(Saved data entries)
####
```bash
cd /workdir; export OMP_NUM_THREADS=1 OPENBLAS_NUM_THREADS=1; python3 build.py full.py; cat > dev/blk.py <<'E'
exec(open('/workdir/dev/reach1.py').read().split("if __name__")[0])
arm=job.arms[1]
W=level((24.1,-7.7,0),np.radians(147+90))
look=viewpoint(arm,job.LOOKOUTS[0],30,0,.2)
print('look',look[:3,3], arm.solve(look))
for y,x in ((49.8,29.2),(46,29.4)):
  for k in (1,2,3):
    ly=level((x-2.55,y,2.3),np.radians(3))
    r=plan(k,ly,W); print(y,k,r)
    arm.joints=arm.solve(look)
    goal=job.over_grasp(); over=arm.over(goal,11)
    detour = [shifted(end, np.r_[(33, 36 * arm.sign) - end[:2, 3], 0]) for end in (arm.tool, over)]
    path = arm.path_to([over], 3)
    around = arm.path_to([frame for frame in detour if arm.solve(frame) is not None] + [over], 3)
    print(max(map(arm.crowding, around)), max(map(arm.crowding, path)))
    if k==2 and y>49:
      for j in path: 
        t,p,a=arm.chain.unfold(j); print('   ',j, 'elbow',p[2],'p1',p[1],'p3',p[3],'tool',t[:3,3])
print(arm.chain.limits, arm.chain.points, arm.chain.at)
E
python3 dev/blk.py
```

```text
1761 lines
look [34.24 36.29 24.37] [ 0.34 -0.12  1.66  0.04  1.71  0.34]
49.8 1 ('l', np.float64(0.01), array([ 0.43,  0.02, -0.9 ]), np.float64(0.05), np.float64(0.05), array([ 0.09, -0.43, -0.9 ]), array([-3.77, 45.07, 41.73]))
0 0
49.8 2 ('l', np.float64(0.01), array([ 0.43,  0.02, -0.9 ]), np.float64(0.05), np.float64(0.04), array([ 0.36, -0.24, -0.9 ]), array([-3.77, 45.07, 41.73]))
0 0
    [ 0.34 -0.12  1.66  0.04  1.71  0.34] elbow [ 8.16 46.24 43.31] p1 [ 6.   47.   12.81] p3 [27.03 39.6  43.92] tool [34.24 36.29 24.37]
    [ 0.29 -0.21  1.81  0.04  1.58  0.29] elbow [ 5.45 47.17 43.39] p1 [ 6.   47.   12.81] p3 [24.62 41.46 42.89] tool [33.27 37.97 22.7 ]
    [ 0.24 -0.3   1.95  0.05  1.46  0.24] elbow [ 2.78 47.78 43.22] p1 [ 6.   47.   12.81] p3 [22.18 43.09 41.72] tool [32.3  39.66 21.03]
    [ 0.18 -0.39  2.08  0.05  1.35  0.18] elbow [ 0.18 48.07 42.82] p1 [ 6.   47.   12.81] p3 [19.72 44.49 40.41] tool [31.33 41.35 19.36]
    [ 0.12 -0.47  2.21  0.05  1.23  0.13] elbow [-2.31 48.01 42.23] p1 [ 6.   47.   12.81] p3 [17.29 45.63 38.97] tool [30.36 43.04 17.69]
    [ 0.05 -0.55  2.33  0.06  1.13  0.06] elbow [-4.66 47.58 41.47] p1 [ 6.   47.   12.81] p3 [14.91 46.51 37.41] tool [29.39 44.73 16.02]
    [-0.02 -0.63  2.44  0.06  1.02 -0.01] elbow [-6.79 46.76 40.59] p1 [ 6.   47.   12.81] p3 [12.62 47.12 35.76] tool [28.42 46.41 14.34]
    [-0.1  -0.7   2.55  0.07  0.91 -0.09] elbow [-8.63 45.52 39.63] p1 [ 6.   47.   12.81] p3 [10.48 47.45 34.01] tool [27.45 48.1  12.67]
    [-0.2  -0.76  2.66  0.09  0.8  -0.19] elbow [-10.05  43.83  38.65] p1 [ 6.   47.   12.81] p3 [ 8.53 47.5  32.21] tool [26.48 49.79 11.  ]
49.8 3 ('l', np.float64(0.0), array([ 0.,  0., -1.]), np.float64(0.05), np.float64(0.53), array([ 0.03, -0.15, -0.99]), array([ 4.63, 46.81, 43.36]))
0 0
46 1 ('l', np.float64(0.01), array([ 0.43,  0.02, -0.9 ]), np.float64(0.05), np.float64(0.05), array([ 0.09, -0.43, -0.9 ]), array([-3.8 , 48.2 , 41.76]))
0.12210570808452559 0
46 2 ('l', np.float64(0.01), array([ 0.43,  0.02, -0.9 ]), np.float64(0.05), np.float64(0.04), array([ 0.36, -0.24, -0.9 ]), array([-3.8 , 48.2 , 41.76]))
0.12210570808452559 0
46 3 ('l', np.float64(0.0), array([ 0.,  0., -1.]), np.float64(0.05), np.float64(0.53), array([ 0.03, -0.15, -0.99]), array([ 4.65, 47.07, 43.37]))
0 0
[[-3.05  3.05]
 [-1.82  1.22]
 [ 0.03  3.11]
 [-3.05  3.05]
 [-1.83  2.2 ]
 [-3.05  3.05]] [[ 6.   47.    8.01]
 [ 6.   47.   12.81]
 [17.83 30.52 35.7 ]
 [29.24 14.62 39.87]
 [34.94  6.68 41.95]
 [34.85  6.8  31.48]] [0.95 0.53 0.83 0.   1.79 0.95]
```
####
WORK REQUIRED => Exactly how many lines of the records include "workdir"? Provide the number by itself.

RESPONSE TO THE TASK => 2